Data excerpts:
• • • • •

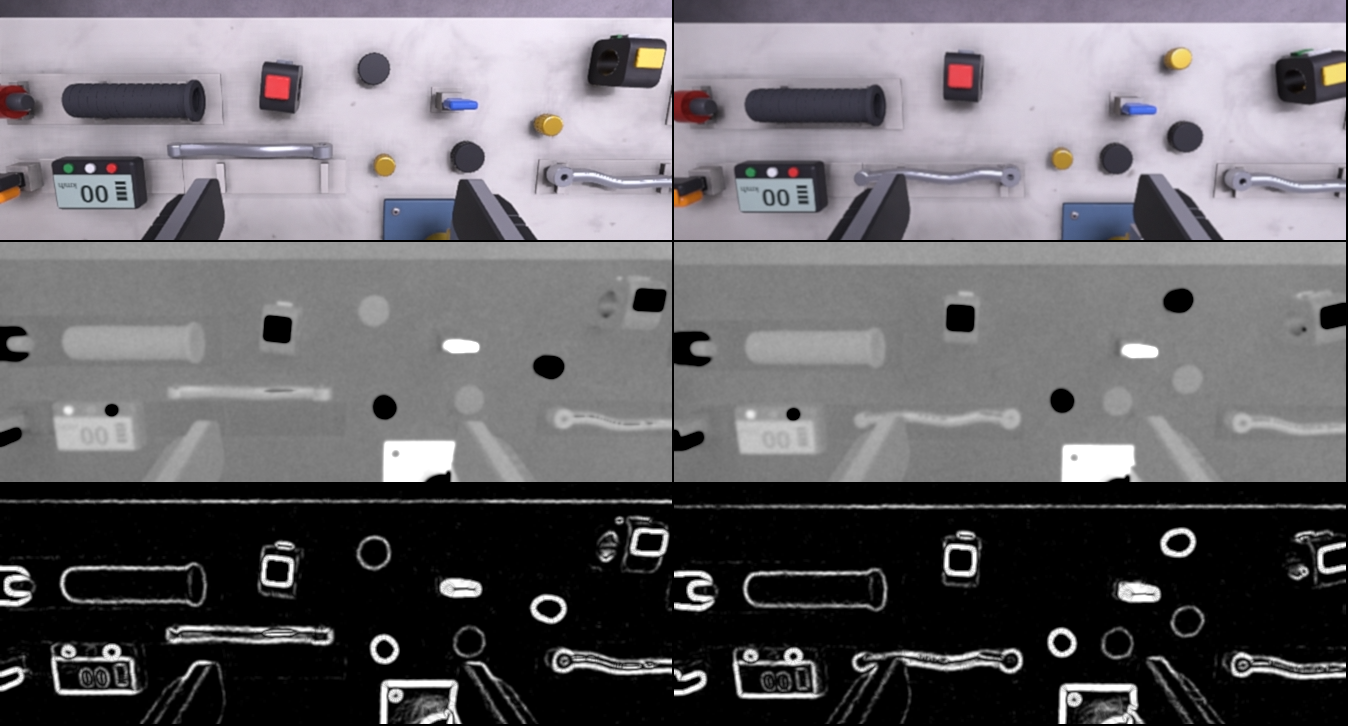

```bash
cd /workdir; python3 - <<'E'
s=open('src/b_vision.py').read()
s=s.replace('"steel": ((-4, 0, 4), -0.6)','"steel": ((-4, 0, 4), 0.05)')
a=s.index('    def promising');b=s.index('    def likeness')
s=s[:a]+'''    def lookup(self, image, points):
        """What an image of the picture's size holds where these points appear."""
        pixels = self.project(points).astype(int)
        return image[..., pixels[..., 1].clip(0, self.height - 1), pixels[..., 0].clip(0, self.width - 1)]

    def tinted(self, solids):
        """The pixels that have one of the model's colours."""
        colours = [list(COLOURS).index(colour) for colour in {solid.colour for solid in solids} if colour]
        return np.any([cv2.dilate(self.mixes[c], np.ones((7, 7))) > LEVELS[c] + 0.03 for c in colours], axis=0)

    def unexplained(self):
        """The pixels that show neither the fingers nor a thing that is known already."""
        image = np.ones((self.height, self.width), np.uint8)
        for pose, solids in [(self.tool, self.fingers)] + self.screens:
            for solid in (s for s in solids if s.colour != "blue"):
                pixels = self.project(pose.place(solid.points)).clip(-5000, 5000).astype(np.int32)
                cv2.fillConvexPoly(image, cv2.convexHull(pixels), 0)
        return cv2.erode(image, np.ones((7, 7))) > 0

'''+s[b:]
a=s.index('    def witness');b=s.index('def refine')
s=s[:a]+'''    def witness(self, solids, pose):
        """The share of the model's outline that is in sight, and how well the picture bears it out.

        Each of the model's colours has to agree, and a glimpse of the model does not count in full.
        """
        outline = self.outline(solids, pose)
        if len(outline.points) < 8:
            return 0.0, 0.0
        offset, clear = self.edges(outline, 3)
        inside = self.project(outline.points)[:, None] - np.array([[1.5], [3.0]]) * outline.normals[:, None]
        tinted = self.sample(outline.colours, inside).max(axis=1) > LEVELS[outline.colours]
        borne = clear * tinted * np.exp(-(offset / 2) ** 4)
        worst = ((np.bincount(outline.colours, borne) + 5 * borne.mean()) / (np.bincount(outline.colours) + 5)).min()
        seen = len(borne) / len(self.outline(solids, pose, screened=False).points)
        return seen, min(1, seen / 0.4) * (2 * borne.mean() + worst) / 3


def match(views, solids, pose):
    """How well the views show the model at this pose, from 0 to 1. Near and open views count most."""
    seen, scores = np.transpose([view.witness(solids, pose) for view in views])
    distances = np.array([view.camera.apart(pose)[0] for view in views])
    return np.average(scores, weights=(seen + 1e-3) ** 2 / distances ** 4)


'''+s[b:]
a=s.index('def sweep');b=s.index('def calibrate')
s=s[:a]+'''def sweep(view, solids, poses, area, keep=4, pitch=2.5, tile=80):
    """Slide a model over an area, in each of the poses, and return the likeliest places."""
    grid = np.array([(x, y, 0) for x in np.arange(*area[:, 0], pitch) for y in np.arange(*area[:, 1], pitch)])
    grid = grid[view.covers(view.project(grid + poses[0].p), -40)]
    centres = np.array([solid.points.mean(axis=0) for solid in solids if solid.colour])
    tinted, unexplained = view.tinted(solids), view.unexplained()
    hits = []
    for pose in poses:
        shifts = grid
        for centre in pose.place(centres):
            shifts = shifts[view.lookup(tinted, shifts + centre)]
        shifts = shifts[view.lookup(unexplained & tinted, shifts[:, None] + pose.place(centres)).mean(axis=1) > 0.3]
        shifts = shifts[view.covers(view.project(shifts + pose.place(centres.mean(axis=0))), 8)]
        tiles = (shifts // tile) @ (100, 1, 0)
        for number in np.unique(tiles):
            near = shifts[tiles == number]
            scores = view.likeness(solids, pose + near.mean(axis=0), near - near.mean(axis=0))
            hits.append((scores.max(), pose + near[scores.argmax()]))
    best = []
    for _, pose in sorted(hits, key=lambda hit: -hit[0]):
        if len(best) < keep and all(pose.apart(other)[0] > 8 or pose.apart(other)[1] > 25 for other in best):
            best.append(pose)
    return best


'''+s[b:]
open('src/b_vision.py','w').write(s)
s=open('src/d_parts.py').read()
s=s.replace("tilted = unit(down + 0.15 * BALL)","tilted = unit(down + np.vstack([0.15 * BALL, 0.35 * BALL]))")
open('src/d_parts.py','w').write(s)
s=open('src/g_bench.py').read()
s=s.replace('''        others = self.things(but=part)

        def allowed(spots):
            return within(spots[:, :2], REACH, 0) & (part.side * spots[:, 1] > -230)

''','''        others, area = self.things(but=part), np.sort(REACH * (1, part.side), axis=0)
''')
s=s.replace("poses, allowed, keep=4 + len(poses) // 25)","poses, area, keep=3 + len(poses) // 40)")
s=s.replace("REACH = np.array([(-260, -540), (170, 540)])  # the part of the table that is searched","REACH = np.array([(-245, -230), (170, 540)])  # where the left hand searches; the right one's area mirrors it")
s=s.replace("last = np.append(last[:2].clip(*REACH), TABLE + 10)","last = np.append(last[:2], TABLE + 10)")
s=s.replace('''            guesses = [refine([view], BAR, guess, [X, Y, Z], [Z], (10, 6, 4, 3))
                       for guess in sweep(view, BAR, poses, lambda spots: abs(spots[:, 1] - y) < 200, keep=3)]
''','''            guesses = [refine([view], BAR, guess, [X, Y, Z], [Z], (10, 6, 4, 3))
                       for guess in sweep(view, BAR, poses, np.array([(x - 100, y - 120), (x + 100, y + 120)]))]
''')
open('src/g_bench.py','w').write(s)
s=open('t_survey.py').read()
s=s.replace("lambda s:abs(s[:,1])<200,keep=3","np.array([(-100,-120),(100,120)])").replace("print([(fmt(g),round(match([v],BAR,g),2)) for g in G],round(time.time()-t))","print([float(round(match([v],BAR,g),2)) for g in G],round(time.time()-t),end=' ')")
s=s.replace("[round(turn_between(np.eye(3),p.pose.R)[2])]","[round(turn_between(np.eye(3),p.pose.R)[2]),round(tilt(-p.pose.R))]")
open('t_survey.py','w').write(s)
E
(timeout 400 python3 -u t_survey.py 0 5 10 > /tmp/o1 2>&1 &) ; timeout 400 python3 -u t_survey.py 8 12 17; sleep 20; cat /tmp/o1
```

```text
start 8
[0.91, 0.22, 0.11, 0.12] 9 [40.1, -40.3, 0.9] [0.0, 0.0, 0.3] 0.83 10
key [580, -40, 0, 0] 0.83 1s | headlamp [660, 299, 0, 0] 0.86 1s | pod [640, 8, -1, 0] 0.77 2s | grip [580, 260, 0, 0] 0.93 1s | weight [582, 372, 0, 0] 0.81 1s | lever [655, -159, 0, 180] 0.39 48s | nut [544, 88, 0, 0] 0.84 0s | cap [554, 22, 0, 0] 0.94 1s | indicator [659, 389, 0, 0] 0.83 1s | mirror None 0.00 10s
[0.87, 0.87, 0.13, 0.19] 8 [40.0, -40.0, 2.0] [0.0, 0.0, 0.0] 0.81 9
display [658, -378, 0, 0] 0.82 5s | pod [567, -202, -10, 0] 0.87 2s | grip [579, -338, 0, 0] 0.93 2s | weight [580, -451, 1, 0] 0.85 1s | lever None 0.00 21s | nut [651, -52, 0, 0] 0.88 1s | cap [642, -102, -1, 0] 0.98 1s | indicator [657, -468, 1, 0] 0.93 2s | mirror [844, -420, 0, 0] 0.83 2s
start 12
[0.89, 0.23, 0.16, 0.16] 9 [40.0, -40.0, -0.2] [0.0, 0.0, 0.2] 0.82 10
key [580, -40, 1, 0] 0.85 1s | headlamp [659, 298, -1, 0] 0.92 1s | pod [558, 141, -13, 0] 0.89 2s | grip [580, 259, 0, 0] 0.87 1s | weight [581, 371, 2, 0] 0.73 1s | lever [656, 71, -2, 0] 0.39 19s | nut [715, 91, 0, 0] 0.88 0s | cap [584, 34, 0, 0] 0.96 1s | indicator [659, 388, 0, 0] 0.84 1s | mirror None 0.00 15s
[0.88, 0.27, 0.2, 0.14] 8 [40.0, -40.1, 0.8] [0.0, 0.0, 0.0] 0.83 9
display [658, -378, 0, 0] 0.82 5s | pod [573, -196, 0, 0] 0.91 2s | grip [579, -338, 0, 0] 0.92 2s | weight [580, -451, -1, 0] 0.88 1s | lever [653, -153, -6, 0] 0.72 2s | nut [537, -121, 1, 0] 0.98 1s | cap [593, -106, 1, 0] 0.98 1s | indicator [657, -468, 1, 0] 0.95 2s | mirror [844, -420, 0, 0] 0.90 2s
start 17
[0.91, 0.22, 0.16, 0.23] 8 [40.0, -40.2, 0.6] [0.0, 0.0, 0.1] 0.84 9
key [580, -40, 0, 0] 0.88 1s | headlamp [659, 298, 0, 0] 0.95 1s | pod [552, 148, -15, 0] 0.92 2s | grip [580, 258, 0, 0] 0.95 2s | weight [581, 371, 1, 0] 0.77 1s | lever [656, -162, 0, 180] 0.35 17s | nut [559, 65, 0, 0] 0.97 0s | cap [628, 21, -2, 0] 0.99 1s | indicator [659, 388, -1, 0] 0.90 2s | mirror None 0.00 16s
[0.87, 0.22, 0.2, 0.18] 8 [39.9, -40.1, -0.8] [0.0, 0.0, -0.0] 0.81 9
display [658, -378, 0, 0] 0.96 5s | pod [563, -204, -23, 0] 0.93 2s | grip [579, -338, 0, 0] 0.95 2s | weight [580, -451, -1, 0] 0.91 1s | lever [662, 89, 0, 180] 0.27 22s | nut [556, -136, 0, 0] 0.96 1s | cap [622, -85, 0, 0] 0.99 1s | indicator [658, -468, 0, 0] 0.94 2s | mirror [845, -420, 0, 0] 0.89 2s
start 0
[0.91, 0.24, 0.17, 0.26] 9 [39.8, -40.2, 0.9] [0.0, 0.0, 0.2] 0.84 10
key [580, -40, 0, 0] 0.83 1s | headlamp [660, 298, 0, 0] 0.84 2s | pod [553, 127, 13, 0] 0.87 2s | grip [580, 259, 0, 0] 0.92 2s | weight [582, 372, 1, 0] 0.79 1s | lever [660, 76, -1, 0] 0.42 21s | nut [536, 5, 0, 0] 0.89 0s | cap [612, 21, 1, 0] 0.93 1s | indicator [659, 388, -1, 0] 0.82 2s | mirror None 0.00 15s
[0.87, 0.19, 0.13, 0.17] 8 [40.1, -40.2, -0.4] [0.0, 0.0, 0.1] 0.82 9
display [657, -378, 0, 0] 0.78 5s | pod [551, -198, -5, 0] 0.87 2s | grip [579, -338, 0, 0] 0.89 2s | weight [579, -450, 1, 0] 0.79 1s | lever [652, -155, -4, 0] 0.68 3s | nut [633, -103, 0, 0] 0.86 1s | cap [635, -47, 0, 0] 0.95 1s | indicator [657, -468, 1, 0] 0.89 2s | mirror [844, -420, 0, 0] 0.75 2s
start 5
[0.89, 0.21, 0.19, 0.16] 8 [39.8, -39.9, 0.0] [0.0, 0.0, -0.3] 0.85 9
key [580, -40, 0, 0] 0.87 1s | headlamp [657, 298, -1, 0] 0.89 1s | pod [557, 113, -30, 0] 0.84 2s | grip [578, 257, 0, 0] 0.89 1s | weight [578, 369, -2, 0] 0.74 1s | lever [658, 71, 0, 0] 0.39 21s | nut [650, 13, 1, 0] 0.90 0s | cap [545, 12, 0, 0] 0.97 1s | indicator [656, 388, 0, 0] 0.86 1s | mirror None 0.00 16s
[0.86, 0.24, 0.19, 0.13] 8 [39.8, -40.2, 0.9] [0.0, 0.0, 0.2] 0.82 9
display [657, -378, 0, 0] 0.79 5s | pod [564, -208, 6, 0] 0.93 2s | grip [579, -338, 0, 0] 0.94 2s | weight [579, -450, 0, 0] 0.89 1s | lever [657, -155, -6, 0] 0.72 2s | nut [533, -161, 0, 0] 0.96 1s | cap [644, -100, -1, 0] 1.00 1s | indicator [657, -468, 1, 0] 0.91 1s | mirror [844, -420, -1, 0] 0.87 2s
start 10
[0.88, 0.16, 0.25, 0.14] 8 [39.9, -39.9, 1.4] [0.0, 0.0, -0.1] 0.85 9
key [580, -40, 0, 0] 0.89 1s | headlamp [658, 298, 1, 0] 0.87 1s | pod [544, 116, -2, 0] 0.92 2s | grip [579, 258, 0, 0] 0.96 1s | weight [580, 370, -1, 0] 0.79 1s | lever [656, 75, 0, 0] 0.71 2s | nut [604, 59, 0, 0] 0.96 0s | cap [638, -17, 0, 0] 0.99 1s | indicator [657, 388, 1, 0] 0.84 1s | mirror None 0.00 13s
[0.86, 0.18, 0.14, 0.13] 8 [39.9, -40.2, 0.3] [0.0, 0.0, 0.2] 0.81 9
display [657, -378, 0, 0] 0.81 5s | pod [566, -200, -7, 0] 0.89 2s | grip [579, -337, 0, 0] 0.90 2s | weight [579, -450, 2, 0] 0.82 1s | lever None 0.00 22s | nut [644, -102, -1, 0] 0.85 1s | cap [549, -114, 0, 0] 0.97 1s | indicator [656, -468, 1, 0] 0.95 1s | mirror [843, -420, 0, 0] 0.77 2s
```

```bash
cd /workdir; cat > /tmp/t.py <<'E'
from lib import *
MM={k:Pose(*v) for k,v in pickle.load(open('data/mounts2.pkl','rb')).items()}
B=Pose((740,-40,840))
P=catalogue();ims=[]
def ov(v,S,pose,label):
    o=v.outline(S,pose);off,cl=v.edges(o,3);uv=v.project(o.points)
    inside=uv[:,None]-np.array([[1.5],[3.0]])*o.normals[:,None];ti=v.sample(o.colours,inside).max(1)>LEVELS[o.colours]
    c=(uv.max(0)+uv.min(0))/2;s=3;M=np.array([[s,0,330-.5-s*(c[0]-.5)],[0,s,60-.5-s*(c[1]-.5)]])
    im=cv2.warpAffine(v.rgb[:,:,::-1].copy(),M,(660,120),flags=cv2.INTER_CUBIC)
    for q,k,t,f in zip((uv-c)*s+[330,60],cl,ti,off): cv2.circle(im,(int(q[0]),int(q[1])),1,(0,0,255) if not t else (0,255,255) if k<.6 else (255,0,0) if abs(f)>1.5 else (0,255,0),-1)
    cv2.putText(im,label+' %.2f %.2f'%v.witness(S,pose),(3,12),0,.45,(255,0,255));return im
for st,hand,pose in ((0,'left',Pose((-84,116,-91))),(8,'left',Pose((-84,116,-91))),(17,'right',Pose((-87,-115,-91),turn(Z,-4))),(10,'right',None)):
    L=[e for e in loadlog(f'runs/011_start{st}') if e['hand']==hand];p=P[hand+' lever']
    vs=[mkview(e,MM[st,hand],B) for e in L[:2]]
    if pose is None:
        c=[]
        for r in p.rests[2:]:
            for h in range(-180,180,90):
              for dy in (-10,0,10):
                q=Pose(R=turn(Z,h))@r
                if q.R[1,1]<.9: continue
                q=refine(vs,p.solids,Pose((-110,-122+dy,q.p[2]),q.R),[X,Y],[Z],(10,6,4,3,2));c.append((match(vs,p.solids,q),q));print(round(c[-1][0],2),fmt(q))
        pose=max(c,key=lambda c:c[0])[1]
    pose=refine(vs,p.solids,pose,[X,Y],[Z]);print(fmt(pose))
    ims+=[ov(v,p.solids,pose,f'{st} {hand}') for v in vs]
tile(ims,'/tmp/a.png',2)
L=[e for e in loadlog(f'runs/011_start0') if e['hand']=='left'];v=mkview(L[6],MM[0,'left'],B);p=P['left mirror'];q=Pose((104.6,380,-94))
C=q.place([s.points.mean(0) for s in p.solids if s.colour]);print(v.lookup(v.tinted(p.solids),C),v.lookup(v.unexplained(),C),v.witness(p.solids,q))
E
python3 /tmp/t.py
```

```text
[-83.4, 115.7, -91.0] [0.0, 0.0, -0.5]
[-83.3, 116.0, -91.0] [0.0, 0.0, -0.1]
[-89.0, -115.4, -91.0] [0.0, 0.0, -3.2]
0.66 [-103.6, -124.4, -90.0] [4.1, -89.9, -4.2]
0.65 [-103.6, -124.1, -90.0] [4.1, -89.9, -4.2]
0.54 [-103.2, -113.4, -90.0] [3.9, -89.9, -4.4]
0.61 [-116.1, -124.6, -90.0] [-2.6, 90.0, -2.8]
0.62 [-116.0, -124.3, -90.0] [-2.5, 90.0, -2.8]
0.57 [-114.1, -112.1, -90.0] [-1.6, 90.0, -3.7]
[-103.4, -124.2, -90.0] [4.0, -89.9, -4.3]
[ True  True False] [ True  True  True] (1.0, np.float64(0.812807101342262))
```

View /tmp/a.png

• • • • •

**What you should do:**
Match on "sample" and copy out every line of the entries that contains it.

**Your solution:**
        tinted = self.sample(outline.colours, inside).max(axis=1) > LEVELS[outline.colours]
    inside=uv[:,None]-np.array([[1.5],[3.0]])*o.normals[:,None];ti=v.sample(o.colours,inside).max(1)>LEVELS[o.colours]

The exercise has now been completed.